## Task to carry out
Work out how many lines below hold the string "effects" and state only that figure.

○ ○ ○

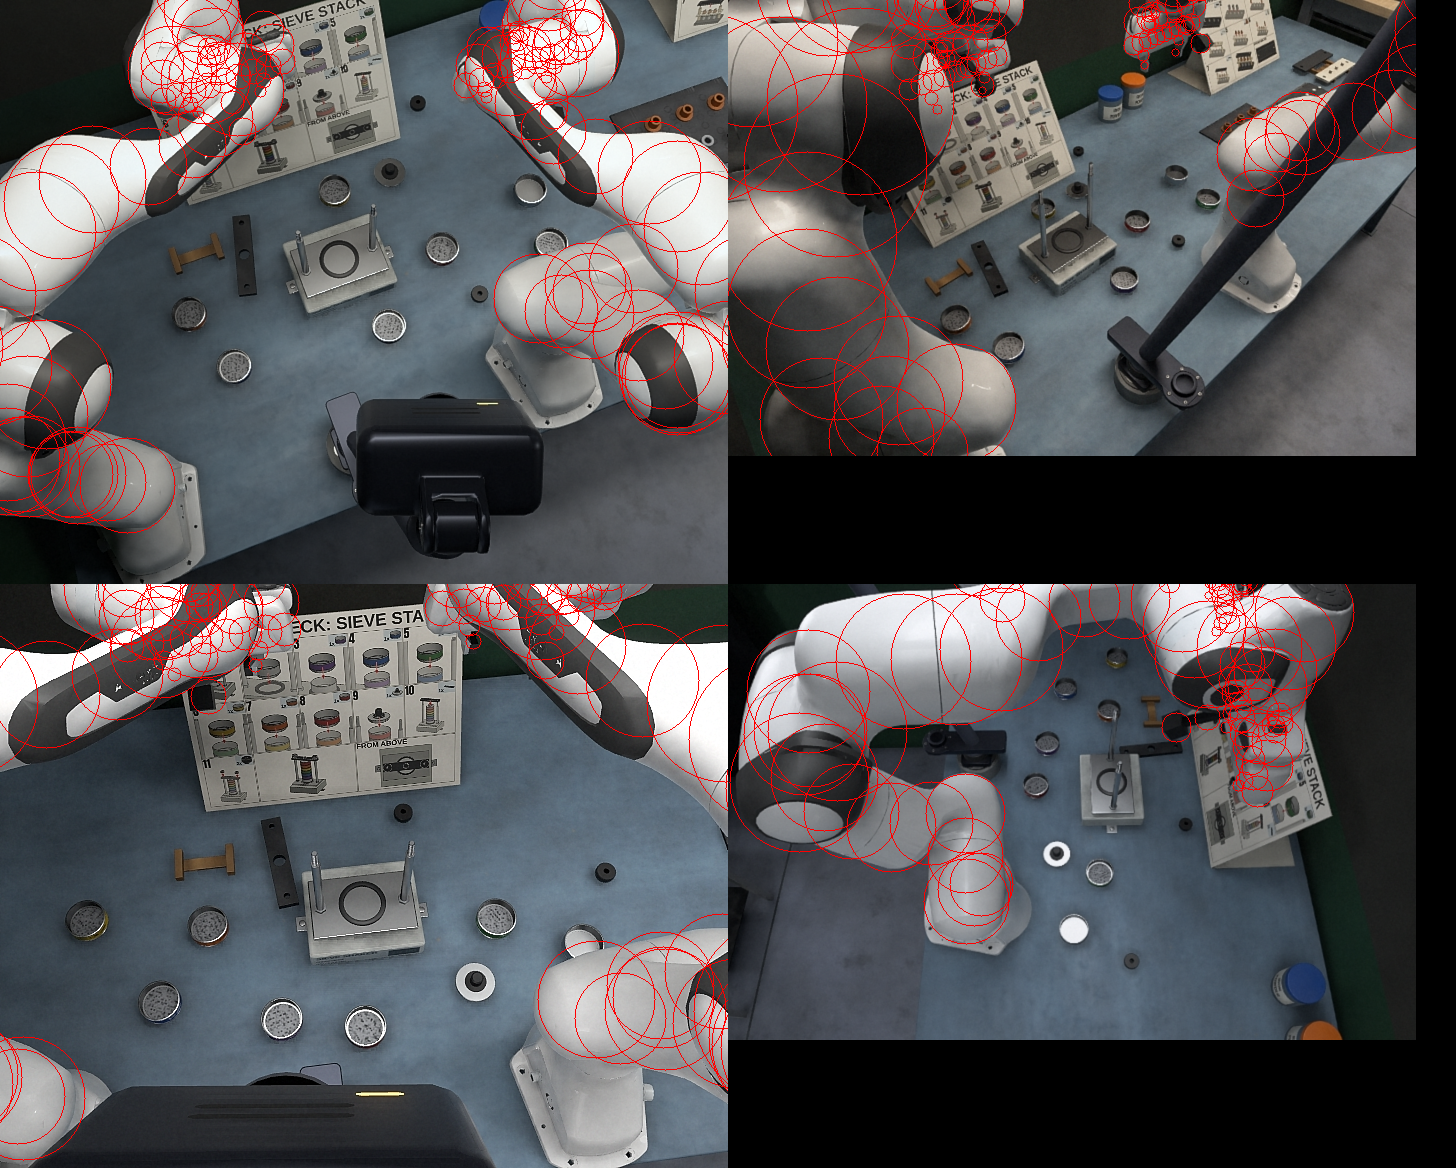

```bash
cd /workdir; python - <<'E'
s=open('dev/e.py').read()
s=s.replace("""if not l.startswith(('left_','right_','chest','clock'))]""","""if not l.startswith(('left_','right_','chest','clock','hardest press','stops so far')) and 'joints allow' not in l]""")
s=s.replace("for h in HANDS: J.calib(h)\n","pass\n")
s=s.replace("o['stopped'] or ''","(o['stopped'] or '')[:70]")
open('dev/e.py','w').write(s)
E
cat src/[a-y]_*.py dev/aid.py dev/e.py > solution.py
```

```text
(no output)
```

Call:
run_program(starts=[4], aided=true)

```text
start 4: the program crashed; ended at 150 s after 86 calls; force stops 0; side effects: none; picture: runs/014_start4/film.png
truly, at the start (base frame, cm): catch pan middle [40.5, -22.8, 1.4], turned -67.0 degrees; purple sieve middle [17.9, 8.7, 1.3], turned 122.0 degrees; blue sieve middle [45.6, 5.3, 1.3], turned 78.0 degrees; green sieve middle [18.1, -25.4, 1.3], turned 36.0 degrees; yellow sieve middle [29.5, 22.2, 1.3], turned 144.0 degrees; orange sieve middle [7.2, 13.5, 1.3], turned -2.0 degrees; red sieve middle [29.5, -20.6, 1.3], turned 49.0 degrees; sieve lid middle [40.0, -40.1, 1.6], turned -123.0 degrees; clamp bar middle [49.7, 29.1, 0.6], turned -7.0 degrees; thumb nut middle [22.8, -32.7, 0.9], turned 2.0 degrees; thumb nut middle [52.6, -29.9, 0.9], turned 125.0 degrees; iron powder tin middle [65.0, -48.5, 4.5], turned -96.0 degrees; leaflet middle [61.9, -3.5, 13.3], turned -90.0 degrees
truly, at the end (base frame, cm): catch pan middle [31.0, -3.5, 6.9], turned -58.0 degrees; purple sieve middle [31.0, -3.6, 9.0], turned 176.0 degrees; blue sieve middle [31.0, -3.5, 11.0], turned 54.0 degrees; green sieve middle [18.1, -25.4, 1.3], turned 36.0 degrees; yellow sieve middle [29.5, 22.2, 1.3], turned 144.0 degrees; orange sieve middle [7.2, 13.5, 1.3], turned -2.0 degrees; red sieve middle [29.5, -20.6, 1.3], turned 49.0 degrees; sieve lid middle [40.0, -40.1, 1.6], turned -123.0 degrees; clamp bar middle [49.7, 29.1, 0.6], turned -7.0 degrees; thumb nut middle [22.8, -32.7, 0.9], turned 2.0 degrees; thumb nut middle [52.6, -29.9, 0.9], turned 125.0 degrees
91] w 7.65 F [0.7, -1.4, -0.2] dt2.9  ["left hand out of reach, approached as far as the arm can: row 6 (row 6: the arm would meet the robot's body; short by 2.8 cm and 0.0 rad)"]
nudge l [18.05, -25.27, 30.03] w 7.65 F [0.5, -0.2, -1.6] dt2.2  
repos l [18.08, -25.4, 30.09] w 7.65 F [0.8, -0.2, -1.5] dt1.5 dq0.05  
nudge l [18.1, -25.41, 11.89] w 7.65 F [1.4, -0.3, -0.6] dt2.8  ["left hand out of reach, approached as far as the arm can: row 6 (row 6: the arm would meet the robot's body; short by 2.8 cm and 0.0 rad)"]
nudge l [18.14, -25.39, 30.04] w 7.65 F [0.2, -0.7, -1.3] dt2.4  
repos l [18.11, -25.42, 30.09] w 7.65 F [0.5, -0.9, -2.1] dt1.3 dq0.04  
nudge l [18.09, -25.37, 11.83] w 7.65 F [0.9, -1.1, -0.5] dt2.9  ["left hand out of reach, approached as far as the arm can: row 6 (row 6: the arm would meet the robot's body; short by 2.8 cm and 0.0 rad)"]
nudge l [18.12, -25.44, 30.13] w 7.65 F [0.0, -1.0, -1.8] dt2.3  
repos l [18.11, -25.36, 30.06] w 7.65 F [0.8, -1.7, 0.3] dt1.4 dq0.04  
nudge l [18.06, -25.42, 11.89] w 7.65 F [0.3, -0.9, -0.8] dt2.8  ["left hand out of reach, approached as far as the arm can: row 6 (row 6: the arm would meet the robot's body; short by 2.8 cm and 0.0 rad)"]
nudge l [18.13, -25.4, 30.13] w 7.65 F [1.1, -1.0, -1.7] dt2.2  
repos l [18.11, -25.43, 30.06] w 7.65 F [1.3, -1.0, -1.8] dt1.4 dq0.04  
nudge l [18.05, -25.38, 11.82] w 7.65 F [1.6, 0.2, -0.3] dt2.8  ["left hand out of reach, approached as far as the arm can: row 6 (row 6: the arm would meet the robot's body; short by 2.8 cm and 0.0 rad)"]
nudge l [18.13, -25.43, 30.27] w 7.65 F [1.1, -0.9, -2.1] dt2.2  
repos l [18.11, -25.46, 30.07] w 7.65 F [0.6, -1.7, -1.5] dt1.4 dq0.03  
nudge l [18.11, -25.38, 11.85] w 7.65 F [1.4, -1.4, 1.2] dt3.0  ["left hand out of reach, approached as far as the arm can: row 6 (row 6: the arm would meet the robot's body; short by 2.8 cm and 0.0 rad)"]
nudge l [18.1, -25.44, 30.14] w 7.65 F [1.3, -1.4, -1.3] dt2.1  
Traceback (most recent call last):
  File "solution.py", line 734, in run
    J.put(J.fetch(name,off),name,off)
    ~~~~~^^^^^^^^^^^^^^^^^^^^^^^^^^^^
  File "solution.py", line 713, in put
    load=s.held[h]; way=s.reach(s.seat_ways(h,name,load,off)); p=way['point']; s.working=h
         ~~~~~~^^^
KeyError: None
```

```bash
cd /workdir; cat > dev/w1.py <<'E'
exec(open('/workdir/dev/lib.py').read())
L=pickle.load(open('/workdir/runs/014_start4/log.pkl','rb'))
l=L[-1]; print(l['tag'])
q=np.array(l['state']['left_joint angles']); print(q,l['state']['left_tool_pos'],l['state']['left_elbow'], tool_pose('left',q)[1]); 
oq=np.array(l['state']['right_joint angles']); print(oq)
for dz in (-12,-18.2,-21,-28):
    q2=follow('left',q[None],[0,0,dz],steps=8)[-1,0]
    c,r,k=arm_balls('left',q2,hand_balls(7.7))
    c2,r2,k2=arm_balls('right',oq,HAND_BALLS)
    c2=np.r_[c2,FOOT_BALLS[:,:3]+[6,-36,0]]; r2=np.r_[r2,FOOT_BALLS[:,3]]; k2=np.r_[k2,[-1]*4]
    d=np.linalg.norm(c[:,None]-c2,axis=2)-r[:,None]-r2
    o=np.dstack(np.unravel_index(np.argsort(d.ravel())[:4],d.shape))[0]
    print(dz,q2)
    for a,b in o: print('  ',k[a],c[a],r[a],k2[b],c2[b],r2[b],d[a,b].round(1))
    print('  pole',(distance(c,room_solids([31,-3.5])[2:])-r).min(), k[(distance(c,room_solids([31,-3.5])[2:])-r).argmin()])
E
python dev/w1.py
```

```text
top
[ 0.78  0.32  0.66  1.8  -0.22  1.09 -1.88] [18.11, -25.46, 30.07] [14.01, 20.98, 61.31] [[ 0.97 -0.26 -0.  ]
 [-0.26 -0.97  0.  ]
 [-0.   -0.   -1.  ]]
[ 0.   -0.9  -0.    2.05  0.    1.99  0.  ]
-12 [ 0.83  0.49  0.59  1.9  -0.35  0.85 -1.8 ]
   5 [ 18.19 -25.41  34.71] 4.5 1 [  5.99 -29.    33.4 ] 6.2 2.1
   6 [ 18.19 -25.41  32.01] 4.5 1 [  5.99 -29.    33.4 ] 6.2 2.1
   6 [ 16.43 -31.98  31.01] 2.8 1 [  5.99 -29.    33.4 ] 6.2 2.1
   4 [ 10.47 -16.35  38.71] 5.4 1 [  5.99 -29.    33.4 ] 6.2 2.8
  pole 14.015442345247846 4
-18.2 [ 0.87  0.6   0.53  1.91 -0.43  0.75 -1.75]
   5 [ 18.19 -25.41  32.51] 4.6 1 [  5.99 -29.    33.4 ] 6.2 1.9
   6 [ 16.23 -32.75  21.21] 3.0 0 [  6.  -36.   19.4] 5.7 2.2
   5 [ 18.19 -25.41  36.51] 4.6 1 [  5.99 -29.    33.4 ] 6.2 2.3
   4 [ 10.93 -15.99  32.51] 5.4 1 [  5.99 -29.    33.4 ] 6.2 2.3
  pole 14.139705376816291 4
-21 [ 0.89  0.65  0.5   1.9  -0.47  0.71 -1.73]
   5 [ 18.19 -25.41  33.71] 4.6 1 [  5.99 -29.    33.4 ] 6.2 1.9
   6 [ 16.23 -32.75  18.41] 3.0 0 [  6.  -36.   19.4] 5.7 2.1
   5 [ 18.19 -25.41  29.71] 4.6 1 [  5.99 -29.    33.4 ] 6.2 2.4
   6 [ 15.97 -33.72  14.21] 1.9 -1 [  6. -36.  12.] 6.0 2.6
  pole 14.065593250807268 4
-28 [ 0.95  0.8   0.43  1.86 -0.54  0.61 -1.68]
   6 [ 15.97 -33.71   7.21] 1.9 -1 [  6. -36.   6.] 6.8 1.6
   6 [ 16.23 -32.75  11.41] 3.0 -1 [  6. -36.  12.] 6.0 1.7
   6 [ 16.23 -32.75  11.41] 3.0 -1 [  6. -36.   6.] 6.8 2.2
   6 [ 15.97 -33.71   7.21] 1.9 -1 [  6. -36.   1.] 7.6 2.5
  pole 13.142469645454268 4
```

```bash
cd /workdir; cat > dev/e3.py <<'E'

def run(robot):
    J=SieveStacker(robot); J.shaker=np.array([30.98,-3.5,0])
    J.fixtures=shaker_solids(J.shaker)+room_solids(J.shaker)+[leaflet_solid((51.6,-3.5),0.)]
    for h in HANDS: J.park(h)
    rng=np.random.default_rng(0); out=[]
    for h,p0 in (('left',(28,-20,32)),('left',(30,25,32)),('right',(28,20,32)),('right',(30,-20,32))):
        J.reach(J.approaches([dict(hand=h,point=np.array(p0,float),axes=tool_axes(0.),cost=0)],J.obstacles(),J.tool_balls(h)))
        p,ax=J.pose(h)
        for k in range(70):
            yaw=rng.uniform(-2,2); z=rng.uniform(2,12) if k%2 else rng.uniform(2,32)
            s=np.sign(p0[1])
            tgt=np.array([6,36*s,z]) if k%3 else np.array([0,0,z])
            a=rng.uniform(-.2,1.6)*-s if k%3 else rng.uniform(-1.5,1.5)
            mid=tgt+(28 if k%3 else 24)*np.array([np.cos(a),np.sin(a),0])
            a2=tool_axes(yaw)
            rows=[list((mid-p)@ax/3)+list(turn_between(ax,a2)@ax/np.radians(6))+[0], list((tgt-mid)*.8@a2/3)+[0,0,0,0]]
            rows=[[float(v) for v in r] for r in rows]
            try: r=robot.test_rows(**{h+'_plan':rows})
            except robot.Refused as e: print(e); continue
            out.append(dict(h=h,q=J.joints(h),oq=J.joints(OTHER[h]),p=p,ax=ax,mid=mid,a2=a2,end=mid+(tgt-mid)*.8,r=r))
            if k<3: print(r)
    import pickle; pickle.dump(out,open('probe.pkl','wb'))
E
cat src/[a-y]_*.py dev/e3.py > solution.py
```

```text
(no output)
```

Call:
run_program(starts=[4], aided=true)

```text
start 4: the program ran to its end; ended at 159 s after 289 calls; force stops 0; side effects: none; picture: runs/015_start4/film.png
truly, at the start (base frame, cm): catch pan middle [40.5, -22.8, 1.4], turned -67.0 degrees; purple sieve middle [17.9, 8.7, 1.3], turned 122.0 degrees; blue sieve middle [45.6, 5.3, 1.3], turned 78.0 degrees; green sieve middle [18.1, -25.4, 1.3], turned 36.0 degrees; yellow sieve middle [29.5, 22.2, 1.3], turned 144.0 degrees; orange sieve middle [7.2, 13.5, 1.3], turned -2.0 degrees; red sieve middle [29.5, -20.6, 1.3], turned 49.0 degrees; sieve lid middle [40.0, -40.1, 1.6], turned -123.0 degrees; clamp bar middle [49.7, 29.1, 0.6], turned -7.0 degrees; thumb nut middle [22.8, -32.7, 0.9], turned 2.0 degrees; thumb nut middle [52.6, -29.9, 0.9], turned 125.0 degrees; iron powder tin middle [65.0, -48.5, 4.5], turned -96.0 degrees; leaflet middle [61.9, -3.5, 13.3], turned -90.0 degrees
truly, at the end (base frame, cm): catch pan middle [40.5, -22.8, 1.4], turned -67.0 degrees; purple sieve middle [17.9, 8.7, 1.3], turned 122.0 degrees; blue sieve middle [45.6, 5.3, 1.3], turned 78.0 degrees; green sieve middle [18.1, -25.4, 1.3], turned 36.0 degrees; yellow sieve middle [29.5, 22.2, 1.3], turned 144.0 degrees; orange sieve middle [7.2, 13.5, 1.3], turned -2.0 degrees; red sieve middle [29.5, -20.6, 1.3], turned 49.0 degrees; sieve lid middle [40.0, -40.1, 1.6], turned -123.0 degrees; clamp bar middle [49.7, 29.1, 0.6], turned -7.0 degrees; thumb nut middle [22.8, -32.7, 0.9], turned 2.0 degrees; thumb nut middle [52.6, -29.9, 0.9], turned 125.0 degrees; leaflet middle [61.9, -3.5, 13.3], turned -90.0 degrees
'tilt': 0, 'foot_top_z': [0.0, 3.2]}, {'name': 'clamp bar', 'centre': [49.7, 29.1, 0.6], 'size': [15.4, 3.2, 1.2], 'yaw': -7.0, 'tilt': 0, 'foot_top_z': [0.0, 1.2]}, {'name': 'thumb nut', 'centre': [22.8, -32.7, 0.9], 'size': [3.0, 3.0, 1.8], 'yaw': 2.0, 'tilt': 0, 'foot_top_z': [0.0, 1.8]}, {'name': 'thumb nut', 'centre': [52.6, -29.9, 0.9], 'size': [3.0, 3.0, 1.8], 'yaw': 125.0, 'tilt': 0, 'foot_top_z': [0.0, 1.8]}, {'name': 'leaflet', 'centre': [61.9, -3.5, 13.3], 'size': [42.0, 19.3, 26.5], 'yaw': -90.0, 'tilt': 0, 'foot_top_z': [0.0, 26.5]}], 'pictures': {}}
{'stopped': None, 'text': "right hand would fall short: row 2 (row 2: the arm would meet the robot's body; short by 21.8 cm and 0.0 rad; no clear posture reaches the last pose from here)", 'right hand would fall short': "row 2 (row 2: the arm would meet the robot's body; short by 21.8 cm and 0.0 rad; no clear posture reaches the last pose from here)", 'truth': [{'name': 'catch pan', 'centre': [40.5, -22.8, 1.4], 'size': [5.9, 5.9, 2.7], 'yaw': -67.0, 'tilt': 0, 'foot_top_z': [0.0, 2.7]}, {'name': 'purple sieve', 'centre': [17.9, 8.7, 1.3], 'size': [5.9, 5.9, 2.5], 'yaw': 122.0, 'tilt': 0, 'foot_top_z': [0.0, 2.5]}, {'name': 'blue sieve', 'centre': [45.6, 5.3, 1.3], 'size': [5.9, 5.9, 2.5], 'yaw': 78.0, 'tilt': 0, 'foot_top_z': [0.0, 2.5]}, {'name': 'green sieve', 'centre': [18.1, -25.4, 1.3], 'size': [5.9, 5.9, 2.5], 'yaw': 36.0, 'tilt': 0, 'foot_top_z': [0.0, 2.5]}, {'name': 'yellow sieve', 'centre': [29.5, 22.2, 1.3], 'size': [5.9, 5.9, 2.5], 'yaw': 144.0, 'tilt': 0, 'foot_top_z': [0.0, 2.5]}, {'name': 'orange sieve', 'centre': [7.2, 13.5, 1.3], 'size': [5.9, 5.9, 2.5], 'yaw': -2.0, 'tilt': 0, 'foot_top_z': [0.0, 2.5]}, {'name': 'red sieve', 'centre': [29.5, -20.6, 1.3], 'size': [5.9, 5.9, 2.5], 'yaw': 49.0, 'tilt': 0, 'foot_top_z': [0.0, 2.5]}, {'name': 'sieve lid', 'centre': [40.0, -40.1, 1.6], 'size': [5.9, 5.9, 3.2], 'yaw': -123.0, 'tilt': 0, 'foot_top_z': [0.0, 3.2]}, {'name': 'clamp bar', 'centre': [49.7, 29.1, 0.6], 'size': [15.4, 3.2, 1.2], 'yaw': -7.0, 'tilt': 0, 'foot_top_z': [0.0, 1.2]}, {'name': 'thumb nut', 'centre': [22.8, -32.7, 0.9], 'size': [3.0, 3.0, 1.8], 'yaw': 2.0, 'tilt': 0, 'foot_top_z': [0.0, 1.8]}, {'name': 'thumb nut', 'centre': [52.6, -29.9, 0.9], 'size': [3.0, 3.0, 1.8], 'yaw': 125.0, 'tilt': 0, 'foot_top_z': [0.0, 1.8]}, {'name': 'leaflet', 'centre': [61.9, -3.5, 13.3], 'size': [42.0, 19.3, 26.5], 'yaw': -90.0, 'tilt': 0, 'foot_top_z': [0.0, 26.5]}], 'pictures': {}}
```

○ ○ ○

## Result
2